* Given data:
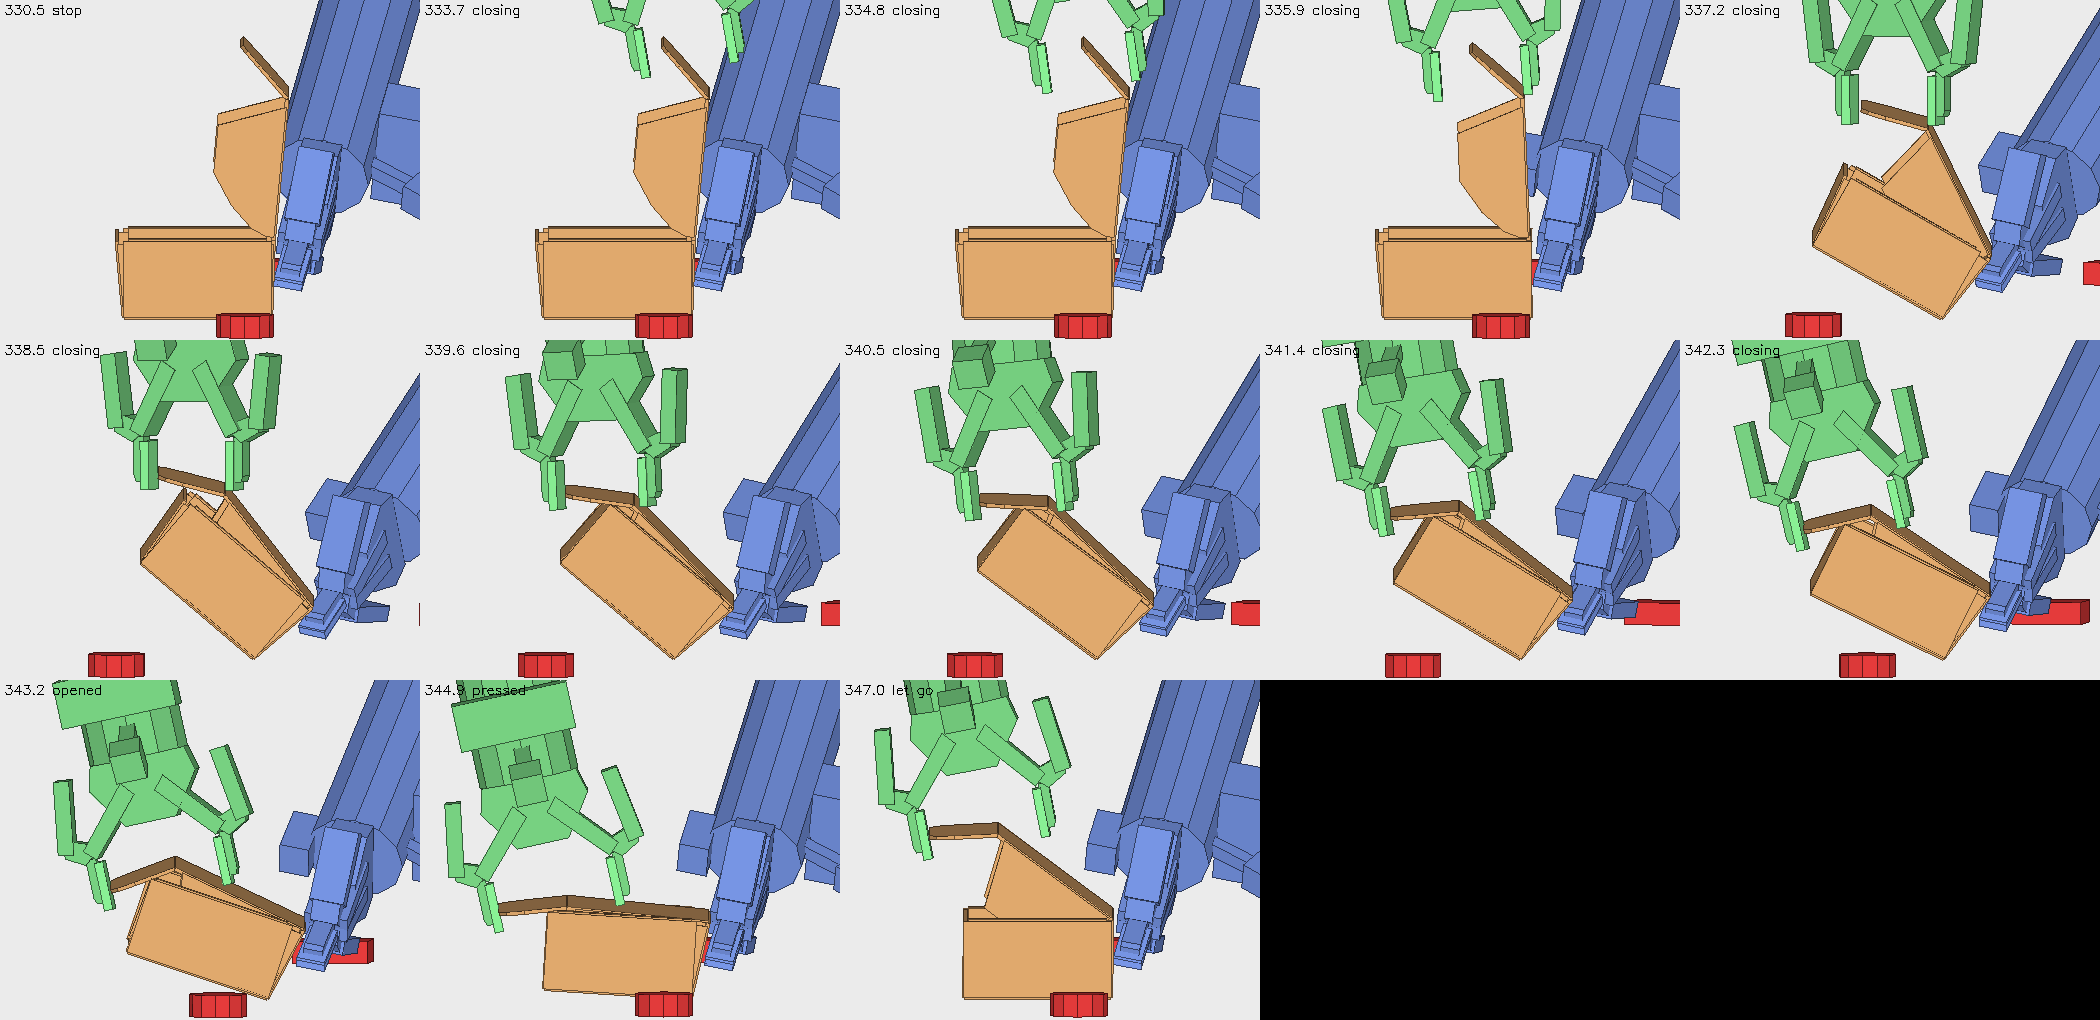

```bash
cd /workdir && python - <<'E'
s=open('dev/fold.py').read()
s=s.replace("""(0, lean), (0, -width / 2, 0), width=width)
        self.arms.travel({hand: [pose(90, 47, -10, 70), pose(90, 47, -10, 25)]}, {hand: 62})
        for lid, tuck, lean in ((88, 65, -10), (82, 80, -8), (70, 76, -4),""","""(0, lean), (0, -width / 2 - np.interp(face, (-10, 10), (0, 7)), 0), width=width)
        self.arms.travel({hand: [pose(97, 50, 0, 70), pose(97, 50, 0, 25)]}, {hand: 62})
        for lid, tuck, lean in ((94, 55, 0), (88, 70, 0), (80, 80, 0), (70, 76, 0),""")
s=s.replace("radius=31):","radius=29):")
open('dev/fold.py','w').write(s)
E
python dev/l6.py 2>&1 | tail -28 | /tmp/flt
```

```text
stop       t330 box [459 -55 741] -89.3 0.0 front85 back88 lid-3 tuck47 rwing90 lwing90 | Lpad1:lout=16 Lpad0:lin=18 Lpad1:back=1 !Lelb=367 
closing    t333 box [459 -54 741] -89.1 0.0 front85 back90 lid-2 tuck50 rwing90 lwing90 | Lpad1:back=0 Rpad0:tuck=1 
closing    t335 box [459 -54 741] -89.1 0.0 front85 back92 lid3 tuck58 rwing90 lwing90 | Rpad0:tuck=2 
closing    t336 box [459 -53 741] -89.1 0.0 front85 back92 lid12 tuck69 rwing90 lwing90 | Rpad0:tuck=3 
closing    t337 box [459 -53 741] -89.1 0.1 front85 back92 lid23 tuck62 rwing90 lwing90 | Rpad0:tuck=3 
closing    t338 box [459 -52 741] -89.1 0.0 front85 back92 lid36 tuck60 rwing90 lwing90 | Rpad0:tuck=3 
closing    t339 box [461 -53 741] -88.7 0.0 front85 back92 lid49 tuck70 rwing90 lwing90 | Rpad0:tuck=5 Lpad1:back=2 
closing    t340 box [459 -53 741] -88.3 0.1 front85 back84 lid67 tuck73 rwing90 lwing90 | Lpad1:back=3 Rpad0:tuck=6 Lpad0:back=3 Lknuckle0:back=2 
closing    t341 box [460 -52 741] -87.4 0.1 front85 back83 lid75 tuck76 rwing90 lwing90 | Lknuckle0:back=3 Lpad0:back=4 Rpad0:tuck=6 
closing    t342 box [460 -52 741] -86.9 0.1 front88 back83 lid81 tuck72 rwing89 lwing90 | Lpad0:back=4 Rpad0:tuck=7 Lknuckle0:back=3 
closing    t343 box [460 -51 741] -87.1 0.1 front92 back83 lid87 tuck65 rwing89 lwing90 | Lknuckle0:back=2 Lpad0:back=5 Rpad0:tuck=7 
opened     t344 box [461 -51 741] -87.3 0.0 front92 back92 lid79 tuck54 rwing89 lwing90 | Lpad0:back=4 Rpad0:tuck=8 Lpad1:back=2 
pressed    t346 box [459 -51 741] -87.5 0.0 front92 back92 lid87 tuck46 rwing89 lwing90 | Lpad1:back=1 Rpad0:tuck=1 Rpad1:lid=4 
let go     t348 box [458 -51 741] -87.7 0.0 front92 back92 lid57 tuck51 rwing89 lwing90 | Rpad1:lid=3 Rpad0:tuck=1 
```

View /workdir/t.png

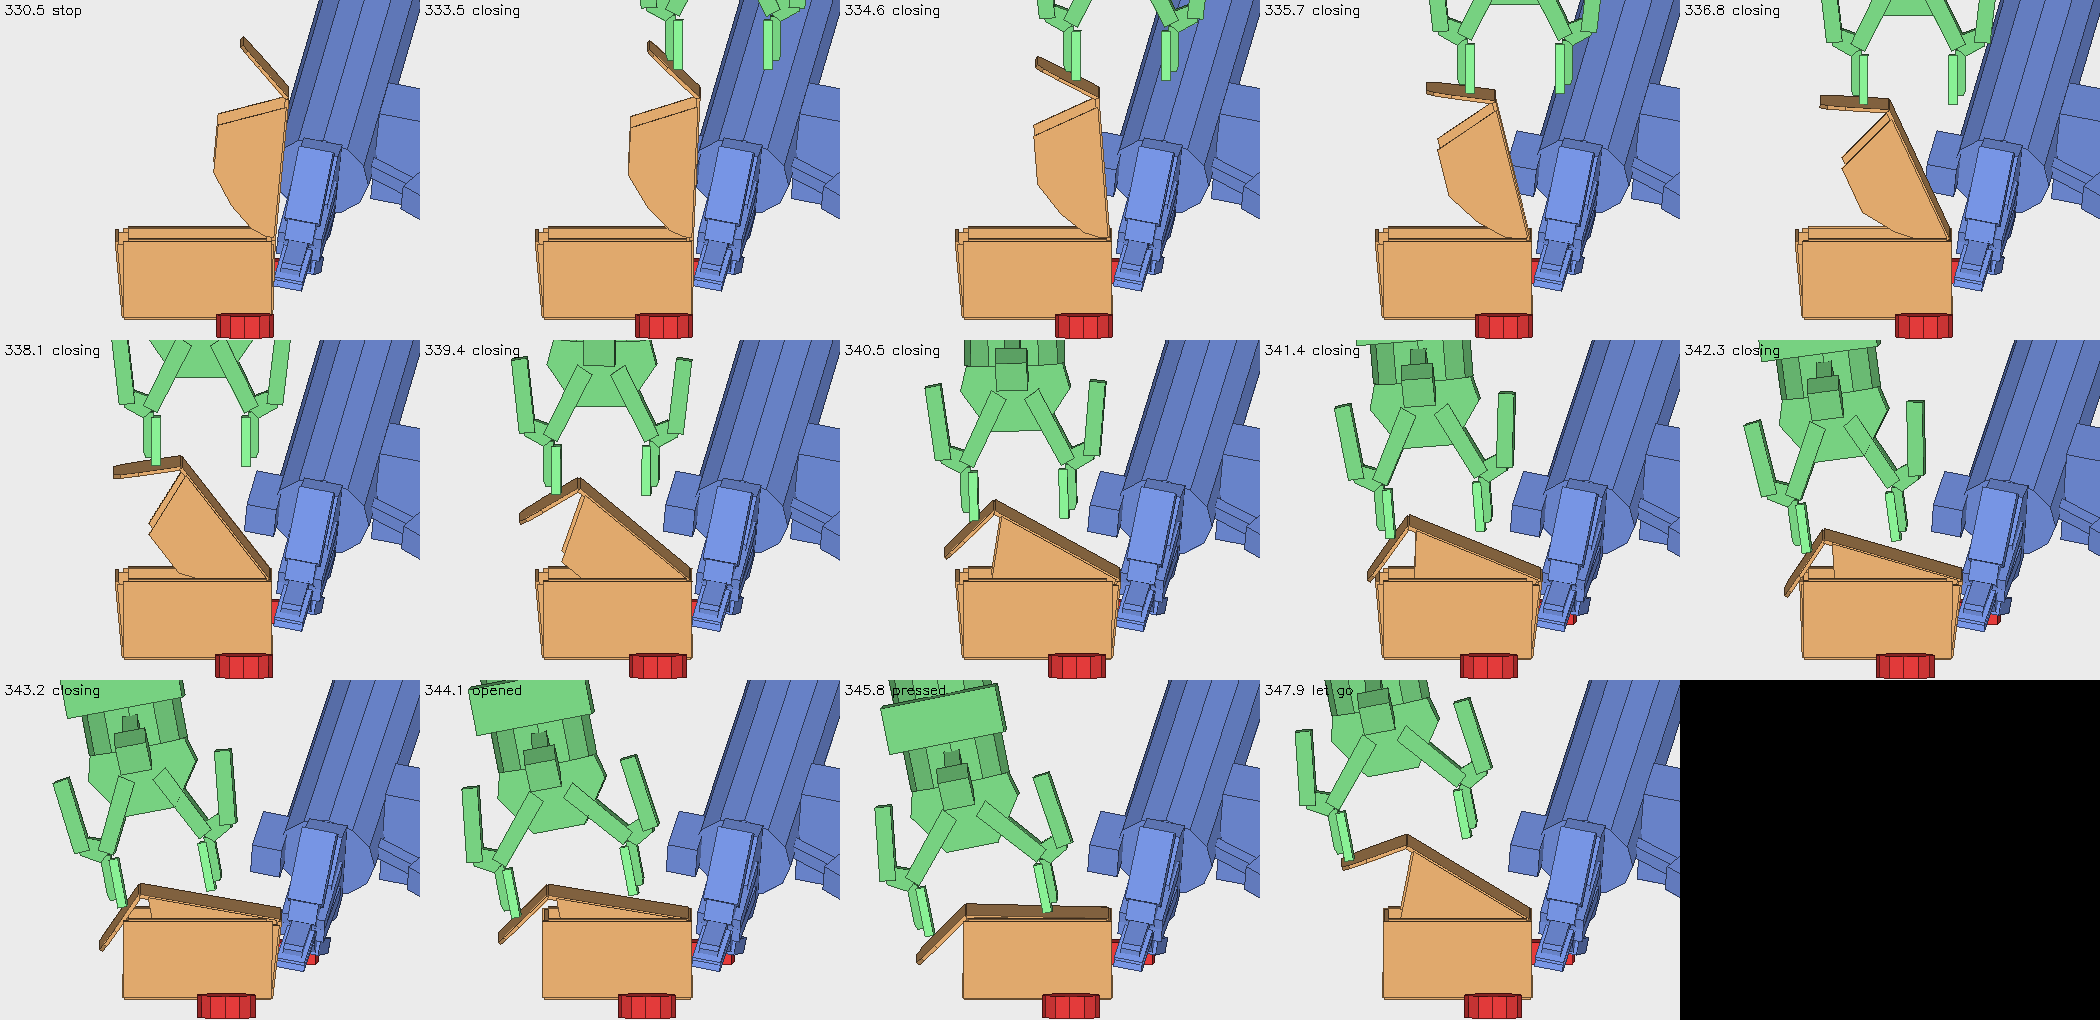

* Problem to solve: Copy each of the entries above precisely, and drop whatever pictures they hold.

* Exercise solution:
```bash
cd /workdir && python - <<'E'
s=open('dev/fold.py').read()
s=s.replace("""(0, lean), (0, -width / 2, 0), width=width)
        self.arms.travel({hand: [pose(90, 47, -10, 70), pose(90, 47, -10, 25)]}, {hand: 62})
        for lid, tuck, lean in ((88, 65, -10), (82, 80, -8), (70, 76, -4),""","""(0, lean), (0, -width / 2 - np.interp(face, (-10, 10), (0, 7)), 0), width=width)
        self.arms.travel({hand: [pose(97, 50, 0, 70), pose(97, 50, 0, 25)]}, {hand: 62})
        for lid, tuck, lean in ((94, 55, 0), (88, 70, 0), (80, 80, 0), (70, 76, 0),""")
s=s.replace("radius=31):","radius=29):")
open('dev/fold.py','w').write(s)
E
python dev/l6.py 2>&1 | tail -28 | /tmp/flt
```

```text
stop       t330 box [459 -55 741] -89.3 0.0 front85 back88 lid-3 tuck47 rwing90 lwing90 | Lpad1:lout=16 Lpad0:lin=18 Lpad1:back=1 !Lelb=367 
closing    t333 box [459 -54 741] -89.1 0.0 front85 back90 lid-2 tuck50 rwing90 lwing90 | Lpad1:back=0 Rpad0:tuck=1 
closing    t335 box [459 -54 741] -89.1 0.0 front85 back92 lid3 tuck58 rwing90 lwing90 | Rpad0:tuck=2 
closing    t336 box [459 -53 741] -89.1 0.0 front85 back92 lid12 tuck69 rwing90 lwing90 | Rpad0:tuck=3 
closing    t337 box [459 -53 741] -89.1 0.1 front85 back92 lid23 tuck62 rwing90 lwing90 | Rpad0:tuck=3 
closing    t338 box [459 -52 741] -89.1 0.0 front85 back92 lid36 tuck60 rwing90 lwing90 | Rpad0:tuck=3 
closing    t339 box [461 -53 741] -88.7 0.0 front85 back92 lid49 tuck70 rwing90 lwing90 | Rpad0:tuck=5 Lpad1:back=2 
closing    t340 box [459 -53 741] -88.3 0.1 front85 back84 lid67 tuck73 rwing90 lwing90 | Lpad1:back=3 Rpad0:tuck=6 Lpad0:back=3 Lknuckle0:back=2 
closing    t341 box [460 -52 741] -87.4 0.1 front85 back83 lid75 tuck76 rwing90 lwing90 | Lknuckle0:back=3 Lpad0:back=4 Rpad0:tuck=6 
closing    t342 box [460 -52 741] -86.9 0.1 front88 back83 lid81 tuck72 rwing89 lwing90 | Lpad0:back=4 Rpad0:tuck=7 Lknuckle0:back=3 
closing    t343 box [460 -51 741] -87.1 0.1 front92 back83 lid87 tuck65 rwing89 lwing90 | Lknuckle0:back=2 Lpad0:back=5 Rpad0:tuck=7 
opened     t344 box [461 -51 741] -87.3 0.0 front92 back92 lid79 tuck54 rwing89 lwing90 | Lpad0:back=4 Rpad0:tuck=8 Lpad1:back=2 
pressed    t346 box [459 -51 741] -87.5 0.0 front92 back92 lid87 tuck46 rwing89 lwing90 | Lpad1:back=1 Rpad0:tuck=1 Rpad1:lid=4 
let go     t348 box [458 -51 741] -87.7 0.0 front92 back92 lid57 tuck51 rwing89 lwing90 | Rpad1:lid=3 Rpad0:tuck=1 
```

View /workdir/t.png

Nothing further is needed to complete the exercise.